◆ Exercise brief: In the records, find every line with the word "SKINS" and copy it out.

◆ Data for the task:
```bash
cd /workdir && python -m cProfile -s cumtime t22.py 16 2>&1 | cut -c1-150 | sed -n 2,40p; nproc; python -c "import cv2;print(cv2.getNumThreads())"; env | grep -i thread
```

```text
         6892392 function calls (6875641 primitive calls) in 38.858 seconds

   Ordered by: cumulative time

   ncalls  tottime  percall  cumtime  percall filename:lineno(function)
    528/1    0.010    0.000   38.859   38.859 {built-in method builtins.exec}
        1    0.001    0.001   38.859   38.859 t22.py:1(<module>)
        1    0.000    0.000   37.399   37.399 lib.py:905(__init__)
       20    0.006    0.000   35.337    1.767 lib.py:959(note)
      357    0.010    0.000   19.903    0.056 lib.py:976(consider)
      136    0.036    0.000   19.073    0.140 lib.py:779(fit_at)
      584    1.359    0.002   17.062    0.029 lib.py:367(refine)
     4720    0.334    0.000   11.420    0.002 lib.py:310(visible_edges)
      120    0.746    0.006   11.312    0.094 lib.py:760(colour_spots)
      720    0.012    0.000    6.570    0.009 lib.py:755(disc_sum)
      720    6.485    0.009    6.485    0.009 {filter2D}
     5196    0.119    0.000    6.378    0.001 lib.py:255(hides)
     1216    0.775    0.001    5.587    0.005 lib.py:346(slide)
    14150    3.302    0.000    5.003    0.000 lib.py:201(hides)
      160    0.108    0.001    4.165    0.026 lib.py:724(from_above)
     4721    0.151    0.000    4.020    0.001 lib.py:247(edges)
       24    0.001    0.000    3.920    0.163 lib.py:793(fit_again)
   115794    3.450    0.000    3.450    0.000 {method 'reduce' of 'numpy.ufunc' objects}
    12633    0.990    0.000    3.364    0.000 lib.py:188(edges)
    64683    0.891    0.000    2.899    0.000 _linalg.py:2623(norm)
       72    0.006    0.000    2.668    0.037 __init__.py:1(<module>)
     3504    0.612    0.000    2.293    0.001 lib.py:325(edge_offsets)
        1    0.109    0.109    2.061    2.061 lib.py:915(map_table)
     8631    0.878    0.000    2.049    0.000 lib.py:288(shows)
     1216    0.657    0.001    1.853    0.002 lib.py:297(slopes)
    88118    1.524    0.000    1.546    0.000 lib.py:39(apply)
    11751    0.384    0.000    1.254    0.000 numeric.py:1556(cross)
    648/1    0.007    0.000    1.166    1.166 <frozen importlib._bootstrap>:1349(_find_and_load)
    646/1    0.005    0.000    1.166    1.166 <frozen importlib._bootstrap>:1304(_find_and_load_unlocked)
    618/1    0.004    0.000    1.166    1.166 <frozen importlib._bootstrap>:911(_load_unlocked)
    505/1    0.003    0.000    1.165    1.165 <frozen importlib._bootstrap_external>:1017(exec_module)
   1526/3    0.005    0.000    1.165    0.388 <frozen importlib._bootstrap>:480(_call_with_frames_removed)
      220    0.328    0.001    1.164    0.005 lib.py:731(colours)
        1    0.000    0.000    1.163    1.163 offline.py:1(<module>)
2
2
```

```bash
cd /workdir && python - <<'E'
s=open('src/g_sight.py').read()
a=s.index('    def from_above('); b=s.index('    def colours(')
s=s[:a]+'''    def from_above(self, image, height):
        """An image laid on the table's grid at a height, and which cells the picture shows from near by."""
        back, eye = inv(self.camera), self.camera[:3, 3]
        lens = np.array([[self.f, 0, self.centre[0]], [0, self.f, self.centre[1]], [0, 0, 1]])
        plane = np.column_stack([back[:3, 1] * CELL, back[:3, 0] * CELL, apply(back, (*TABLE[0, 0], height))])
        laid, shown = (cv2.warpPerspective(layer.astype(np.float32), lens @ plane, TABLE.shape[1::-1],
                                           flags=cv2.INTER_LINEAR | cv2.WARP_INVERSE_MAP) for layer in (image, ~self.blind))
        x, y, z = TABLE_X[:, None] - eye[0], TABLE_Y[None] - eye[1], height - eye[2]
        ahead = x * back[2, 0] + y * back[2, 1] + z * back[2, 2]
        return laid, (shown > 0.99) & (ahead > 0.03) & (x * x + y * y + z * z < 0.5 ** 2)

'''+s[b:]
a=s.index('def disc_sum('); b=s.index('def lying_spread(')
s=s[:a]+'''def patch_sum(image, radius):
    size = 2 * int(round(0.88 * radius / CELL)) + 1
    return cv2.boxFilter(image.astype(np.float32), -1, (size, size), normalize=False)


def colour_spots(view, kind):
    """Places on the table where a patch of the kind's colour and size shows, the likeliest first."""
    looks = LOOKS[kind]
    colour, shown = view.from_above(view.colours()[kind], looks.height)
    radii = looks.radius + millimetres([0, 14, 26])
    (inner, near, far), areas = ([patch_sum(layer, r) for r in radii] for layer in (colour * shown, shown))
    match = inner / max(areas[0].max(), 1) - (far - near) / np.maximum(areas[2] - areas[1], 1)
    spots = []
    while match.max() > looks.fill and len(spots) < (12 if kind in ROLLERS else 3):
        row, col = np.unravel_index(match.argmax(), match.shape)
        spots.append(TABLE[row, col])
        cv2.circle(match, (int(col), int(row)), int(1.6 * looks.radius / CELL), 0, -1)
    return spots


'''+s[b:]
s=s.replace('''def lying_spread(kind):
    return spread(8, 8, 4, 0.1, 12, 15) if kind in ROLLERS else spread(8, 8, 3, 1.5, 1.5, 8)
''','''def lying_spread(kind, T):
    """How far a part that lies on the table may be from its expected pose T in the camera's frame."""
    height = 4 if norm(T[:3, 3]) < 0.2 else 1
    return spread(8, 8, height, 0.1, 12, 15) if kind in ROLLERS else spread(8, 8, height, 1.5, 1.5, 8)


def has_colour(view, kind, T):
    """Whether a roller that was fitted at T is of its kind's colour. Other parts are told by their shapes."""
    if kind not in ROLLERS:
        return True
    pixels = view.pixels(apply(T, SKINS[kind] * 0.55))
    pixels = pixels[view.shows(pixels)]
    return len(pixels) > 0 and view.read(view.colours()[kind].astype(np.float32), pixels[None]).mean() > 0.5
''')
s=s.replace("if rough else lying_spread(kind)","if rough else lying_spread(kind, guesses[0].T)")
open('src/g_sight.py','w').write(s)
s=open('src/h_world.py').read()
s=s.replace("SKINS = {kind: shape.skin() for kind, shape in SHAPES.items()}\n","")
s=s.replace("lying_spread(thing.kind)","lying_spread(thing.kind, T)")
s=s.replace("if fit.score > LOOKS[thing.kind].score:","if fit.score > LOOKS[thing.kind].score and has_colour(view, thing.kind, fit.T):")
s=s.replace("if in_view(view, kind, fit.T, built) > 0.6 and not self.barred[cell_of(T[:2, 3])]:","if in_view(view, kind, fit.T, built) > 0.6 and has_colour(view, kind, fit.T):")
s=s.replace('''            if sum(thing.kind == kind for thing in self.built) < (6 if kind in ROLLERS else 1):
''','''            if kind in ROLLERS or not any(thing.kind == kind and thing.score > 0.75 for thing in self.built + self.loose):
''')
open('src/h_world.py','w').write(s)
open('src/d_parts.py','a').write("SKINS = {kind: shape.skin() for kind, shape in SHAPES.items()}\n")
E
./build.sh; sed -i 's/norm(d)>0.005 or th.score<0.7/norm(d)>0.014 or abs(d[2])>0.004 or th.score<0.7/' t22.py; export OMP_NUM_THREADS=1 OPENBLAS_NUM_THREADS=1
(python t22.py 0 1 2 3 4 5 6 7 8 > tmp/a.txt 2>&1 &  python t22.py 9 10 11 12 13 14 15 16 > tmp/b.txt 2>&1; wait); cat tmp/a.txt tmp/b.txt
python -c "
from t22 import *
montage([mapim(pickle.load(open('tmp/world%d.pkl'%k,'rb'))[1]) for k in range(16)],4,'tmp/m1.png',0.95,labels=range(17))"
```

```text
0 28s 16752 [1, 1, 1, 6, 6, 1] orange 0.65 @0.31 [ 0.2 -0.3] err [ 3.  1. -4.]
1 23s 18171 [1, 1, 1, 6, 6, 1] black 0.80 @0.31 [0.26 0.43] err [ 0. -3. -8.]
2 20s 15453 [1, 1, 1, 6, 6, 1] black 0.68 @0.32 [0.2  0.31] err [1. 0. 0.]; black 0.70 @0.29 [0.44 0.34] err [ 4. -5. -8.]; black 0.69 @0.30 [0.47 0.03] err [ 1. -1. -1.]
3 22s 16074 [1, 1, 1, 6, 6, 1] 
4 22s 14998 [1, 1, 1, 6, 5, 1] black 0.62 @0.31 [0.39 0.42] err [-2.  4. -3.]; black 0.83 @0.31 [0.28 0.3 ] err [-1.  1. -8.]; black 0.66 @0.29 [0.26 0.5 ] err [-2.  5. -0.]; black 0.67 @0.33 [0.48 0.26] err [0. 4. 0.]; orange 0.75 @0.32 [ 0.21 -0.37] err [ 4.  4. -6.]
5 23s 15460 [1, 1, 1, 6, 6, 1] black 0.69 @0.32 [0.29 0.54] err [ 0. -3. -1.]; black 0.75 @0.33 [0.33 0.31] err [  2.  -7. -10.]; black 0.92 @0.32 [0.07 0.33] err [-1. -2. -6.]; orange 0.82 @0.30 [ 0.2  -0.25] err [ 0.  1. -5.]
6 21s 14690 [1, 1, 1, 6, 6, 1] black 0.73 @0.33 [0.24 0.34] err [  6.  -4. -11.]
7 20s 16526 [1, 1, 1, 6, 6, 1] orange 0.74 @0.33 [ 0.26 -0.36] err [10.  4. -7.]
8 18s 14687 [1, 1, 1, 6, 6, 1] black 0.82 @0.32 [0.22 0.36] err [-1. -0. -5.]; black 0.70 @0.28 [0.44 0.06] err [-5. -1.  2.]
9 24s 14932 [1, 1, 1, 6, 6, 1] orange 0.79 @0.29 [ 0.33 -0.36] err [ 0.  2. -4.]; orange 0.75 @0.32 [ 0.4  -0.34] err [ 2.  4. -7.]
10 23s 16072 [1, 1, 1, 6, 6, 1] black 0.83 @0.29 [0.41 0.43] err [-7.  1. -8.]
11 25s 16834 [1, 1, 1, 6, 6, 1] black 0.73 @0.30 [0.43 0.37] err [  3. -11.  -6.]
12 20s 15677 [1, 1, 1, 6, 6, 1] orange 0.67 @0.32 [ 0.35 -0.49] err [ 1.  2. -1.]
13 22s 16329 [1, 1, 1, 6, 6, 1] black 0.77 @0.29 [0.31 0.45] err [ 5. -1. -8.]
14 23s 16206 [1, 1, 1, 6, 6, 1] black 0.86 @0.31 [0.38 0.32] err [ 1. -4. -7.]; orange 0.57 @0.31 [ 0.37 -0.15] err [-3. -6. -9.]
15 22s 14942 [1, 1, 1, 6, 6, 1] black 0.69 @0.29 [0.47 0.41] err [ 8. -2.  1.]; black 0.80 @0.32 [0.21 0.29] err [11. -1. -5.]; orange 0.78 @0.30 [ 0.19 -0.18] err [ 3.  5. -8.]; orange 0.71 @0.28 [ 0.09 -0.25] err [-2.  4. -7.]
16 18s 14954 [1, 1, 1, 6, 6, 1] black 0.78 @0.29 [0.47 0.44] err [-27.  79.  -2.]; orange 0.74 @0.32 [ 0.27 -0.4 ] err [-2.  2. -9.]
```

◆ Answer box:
    pixels = view.pixels(apply(T, SKINS[kind] * 0.55))
s=s.replace("SKINS = {kind: shape.skin() for kind, shape in SHAPES.items()}\n","")
open('src/d_parts.py','a').write("SKINS = {kind: shape.skin() for kind, shape in SHAPES.items()}\n")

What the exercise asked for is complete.